Talking about pain has this potential of getting us out of the notion of trying to defend it. If we talk a lot more about cramps, it would make us realize what is normal and when we should seek medical attention. People at the workplace, in your family, in your social circle would see it as part of the menstrual experience. And [medical practitioners] would be [more accustomed to hearing about cramps], making it easier for them to diagnose menstrual disorders and treat them.
And what about for menstruators themselves? What kinds of activities can they do to help fight their own stigma?
I don’t want to be advocating for this idea of “period power,” this feeling of “everything you can do, I can do bleeding.” It’s OK if you want to celebrate it, but I mean, periods can bring immense pain. We just need to get to the point of normalizing them and making it part of what we consider important in society.
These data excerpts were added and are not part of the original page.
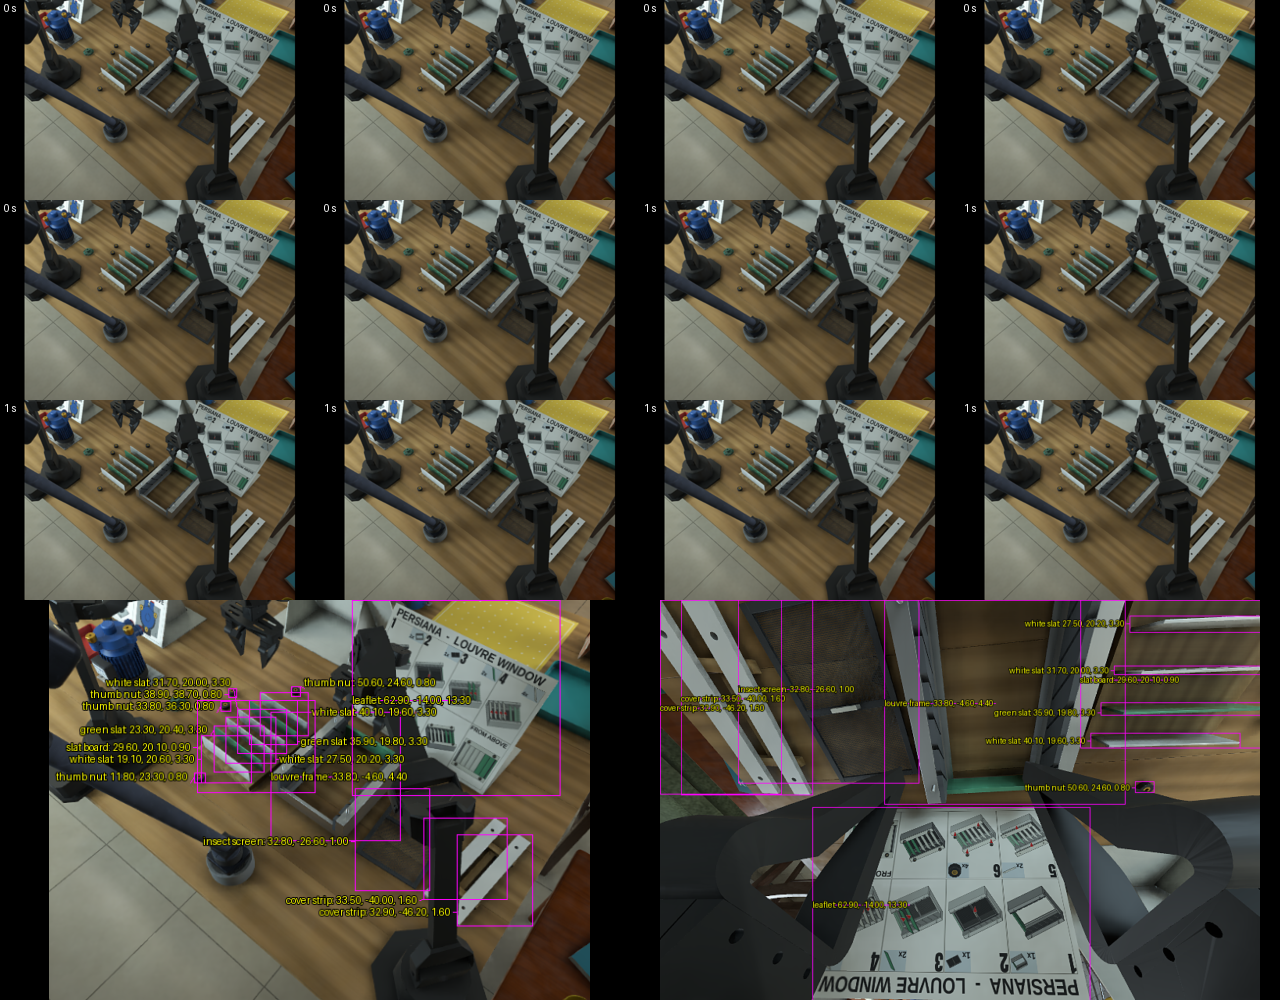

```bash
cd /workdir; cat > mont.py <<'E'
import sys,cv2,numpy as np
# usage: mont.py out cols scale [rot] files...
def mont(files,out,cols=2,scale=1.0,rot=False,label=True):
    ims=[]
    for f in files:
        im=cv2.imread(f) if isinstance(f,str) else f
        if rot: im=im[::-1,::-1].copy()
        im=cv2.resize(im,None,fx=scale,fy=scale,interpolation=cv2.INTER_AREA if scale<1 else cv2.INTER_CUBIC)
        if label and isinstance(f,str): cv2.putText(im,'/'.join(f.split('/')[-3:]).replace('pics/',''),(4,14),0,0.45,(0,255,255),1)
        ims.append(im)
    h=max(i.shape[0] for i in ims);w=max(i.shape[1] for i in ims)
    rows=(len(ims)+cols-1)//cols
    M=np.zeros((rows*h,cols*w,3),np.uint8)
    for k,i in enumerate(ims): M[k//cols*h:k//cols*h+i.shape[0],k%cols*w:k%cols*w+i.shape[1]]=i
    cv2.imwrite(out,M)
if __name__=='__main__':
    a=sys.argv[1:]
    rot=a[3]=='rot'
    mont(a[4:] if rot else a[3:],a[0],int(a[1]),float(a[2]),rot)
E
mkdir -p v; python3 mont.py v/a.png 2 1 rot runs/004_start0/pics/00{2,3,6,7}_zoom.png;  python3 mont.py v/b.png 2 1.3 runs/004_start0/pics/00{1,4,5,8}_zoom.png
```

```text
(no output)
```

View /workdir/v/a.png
You have a chapter in your new book rounding up attitudes around the period in different religions and cultures. We often hear about some of the negative ones — in some places, menstruating girls and women have to sleep outside, for example, because they are seen as unclean. Are there any cultures that see menstruation as a positive thing?
There’s a study that I’m working on at the moment with a grad student who is Trinidadian American. She interviewed women in Hindu temple communities in Trinidad who engage in menstrual practices that relate to their religious practices: abstaining from certain religious rituals, not going to the temple during their period, not giving certain offerings to the gods. And they were saying that doing these things was really, really important to them. It was a window to their ancestors, what grounds them in their community. They said very explicitly that they don’t just do that because someone else tells them. It’s part of who they are and what they value.
Wow. That seems surprising.
I found those accounts powerful. Just listening to their voices and how they think about menstruation — it’s intriguing.
It’s part of this idea of body autonomy for menstruators: Make your own choices about your body, what activities you want to engage in during menstruation, whether you want to take part in any religious rituals or cultural activities.
I want to challenge this notion of blaming culture and religion for menstrual oppression. It’s not Hinduism or Islam or whatever religion that’s turned menstruation into something negative. It’s about what’s been ascribed to it over the centuries.